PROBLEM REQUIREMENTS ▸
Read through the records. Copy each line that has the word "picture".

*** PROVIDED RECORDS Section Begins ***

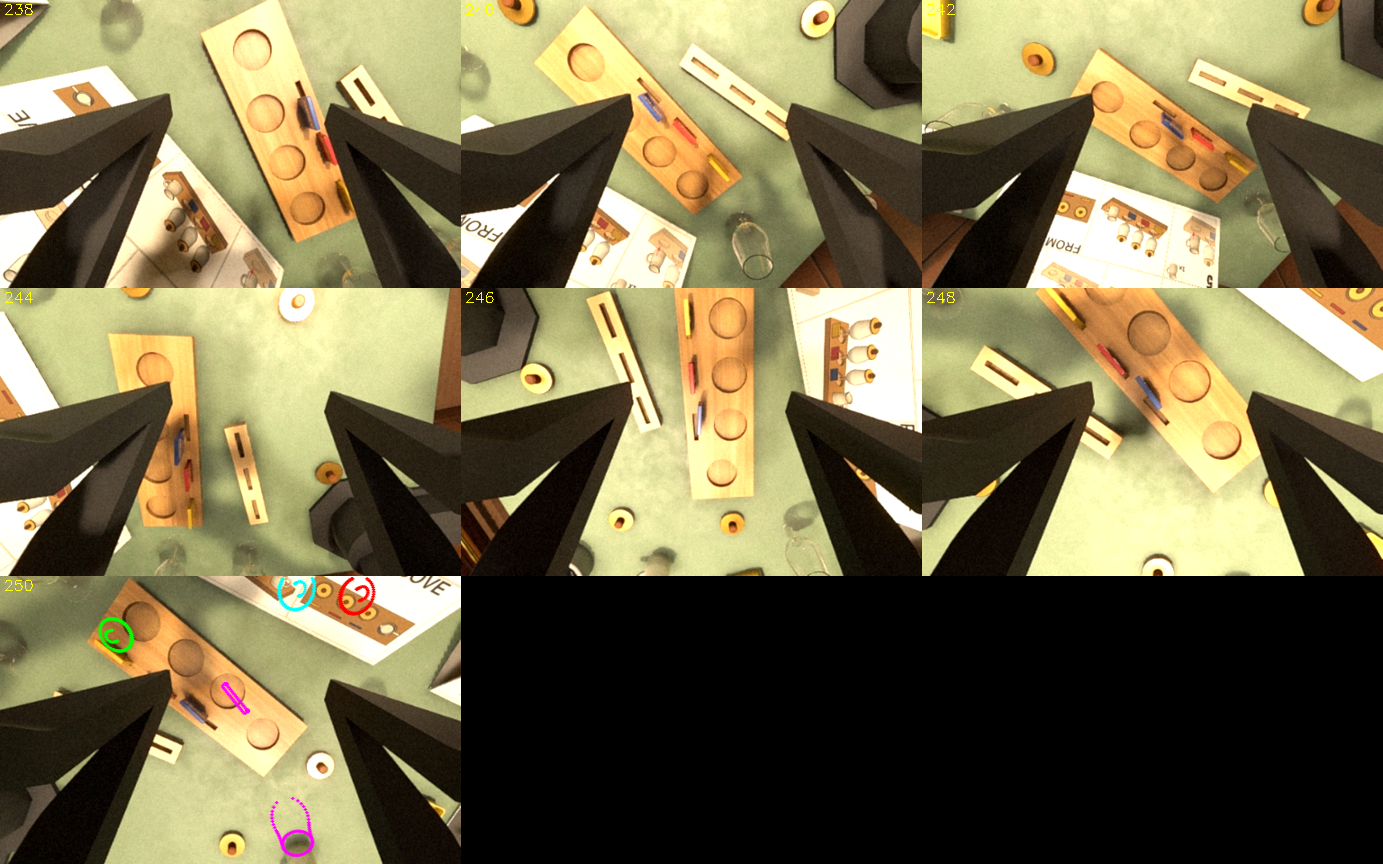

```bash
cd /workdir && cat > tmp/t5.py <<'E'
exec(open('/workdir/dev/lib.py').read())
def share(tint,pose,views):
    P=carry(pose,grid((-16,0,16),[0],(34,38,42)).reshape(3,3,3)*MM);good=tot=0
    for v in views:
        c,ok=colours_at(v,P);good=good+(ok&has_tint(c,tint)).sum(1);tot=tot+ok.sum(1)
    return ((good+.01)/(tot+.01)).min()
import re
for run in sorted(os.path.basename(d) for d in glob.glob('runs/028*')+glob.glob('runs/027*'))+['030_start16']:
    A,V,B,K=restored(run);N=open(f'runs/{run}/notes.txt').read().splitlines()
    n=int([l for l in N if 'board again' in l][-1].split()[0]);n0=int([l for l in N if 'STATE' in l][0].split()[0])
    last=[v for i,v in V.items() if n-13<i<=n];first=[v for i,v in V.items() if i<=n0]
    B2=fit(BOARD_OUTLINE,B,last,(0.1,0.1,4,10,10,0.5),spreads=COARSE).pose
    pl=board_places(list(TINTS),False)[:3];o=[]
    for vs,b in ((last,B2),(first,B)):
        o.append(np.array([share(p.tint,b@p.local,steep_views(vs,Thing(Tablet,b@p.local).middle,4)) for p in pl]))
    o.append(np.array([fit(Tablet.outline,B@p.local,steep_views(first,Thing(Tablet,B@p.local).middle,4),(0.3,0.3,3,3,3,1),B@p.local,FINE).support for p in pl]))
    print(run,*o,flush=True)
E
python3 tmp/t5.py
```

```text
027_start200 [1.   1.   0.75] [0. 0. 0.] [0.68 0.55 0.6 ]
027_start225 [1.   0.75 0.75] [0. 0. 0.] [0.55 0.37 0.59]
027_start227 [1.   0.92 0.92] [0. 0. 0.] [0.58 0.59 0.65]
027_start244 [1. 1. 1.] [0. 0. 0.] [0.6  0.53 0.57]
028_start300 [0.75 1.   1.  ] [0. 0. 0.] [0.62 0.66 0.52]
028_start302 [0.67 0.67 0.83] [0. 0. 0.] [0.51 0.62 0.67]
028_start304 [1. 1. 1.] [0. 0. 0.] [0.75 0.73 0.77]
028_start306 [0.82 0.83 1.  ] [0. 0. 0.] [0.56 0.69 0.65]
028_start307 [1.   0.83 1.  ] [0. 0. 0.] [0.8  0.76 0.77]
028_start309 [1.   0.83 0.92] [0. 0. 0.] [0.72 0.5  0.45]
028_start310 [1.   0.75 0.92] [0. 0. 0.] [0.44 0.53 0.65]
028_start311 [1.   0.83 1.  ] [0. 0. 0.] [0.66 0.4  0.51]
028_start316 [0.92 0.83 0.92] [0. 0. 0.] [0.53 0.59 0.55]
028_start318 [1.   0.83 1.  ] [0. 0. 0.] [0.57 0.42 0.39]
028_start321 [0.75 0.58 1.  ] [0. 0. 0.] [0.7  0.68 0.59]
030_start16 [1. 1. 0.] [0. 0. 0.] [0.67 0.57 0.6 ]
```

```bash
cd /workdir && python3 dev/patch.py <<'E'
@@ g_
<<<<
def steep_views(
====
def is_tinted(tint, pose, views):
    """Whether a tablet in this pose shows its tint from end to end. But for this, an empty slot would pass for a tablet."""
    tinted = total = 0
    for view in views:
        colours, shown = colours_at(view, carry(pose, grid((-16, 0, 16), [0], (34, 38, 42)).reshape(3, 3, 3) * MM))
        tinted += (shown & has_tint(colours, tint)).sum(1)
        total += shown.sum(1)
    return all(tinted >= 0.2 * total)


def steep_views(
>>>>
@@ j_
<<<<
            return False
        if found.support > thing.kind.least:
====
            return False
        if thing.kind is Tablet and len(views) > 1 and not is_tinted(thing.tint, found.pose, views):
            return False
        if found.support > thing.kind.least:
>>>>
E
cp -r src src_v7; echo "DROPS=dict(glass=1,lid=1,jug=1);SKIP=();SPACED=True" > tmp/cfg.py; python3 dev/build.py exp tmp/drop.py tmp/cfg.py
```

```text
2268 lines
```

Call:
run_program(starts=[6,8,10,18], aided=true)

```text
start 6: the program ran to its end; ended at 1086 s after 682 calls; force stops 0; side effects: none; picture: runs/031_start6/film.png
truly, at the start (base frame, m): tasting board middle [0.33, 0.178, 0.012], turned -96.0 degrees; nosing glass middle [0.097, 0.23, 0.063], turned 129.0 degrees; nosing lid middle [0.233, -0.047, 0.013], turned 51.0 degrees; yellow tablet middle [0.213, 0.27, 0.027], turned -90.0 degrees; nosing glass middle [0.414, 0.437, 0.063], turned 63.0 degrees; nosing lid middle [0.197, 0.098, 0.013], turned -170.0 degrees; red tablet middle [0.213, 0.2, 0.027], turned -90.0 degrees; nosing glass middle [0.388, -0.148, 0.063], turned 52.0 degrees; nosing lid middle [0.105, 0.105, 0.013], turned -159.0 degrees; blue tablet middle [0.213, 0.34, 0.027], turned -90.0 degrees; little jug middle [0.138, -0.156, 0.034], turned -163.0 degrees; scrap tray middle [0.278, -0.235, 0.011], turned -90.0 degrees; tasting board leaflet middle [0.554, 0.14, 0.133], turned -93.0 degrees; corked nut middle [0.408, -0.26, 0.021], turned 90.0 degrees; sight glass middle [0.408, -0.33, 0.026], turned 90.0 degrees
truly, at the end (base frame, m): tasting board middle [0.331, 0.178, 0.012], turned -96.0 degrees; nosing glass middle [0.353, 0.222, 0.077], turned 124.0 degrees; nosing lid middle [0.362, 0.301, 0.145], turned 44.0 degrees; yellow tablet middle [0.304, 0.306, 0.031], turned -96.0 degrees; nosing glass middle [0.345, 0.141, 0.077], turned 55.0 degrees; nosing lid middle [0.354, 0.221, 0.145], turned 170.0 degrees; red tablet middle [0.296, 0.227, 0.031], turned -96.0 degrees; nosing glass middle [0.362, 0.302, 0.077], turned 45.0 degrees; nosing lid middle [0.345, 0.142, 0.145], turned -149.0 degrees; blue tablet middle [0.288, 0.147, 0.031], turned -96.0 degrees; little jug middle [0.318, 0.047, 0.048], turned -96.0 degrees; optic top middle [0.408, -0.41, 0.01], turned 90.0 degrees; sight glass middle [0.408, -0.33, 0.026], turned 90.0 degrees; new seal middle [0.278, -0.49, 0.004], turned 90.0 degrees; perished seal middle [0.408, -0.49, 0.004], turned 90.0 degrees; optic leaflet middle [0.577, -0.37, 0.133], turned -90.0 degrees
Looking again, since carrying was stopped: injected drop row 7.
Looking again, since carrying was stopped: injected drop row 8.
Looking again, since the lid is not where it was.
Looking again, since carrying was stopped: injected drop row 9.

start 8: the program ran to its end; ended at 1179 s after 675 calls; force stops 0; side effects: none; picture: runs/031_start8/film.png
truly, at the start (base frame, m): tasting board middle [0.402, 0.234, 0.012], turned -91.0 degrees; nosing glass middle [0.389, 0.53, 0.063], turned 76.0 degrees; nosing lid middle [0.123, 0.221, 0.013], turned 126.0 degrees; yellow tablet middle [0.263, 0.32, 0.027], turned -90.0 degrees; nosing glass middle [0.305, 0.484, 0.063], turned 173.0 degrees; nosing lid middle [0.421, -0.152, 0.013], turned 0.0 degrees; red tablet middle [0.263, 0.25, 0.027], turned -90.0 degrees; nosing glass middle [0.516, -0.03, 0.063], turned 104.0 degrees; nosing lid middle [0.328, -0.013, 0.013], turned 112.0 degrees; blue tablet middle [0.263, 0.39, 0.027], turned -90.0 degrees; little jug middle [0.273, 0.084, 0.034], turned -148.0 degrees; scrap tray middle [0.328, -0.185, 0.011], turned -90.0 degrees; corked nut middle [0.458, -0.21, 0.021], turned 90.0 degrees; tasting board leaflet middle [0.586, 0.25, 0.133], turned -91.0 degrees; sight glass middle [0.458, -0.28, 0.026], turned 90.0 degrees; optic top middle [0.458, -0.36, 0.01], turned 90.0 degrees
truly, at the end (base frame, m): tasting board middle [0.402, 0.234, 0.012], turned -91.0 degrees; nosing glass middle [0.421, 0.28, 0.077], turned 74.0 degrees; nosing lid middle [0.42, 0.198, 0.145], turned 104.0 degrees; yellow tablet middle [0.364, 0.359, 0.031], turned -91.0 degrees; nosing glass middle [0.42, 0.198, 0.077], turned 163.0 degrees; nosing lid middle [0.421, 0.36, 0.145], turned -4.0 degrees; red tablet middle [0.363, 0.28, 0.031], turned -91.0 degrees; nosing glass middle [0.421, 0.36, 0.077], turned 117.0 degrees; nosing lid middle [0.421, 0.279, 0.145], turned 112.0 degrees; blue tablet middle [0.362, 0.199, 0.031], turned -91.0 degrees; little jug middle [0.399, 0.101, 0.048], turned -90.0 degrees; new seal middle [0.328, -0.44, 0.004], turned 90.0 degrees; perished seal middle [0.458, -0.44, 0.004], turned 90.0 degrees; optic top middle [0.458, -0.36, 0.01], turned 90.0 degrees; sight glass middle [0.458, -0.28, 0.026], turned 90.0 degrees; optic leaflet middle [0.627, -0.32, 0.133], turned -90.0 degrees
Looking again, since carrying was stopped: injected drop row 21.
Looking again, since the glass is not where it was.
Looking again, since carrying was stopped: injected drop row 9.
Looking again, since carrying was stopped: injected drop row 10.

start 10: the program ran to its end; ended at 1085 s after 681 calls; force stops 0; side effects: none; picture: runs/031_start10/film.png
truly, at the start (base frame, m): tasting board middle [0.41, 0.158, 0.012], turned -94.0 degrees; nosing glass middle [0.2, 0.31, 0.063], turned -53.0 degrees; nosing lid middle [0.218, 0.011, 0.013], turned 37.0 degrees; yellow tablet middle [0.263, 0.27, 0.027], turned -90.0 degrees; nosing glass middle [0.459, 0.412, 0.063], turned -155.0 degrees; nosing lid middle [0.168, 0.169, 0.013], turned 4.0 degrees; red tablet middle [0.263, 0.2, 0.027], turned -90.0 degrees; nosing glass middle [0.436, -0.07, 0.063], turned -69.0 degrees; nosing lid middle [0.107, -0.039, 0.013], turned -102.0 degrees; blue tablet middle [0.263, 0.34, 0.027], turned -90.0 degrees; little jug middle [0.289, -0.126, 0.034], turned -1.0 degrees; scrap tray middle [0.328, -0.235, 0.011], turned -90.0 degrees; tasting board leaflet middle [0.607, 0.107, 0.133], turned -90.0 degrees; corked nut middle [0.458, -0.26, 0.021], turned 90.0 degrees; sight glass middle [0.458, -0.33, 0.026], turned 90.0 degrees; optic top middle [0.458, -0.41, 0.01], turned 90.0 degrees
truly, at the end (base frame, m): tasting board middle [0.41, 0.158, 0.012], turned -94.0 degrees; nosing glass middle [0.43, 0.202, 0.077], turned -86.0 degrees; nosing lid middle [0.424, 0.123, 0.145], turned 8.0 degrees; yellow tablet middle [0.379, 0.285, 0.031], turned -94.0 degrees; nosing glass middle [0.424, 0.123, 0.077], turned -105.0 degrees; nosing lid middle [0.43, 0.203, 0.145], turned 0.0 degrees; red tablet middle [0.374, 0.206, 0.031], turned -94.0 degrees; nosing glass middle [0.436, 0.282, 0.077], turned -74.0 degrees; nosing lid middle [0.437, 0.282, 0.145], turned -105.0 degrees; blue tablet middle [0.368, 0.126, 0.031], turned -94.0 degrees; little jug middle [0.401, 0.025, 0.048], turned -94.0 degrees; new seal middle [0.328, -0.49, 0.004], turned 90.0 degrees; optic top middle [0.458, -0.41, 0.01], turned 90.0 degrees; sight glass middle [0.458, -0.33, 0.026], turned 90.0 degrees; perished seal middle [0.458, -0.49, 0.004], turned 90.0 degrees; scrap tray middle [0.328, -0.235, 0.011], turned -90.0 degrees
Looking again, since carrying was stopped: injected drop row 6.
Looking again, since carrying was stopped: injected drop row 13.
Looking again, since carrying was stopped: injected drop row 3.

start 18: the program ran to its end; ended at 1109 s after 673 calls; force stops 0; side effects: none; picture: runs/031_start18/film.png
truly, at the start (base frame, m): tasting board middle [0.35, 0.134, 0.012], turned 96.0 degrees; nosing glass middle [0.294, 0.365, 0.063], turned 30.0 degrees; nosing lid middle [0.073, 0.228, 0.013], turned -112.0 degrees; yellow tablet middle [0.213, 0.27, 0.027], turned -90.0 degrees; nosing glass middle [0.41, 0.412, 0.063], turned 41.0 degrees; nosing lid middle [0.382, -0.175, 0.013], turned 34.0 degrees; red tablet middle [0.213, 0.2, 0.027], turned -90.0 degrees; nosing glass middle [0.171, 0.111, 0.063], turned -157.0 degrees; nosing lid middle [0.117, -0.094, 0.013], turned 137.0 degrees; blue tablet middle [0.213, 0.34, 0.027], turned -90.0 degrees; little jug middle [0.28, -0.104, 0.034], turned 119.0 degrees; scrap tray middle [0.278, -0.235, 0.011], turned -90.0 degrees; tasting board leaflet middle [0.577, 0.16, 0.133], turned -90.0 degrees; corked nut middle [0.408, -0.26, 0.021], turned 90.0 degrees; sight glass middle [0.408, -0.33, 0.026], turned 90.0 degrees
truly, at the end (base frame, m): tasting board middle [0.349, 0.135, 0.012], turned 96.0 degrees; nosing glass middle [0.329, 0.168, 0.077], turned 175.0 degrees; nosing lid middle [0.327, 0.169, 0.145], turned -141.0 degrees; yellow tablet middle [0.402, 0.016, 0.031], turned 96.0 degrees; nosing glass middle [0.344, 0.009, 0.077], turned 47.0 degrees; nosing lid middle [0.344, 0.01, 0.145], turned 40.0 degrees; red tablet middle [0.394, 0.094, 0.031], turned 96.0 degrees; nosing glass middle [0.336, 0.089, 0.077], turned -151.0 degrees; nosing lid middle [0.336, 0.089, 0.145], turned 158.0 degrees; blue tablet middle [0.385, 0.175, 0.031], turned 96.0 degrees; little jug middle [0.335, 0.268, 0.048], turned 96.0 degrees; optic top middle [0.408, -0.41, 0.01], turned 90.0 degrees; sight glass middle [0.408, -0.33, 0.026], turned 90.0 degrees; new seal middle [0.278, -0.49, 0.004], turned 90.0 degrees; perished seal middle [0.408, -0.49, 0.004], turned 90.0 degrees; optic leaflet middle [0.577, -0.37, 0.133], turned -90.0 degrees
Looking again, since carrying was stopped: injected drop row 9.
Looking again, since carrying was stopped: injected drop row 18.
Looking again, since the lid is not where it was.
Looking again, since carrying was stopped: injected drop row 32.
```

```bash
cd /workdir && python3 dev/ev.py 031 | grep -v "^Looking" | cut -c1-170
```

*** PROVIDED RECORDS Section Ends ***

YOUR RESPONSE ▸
start 6: the program ran to its end; ended at 1086 s after 682 calls; force stops 0; side effects: none; picture: runs/031_start6/film.png
start 8: the program ran to its end; ended at 1179 s after 675 calls; force stops 0; side effects: none; picture: runs/031_start8/film.png
start 10: the program ran to its end; ended at 1085 s after 681 calls; force stops 0; side effects: none; picture: runs/031_start10/film.png
start 18: the program ran to its end; ended at 1109 s after 673 calls; force stops 0; side effects: none; picture: runs/031_start18/film.png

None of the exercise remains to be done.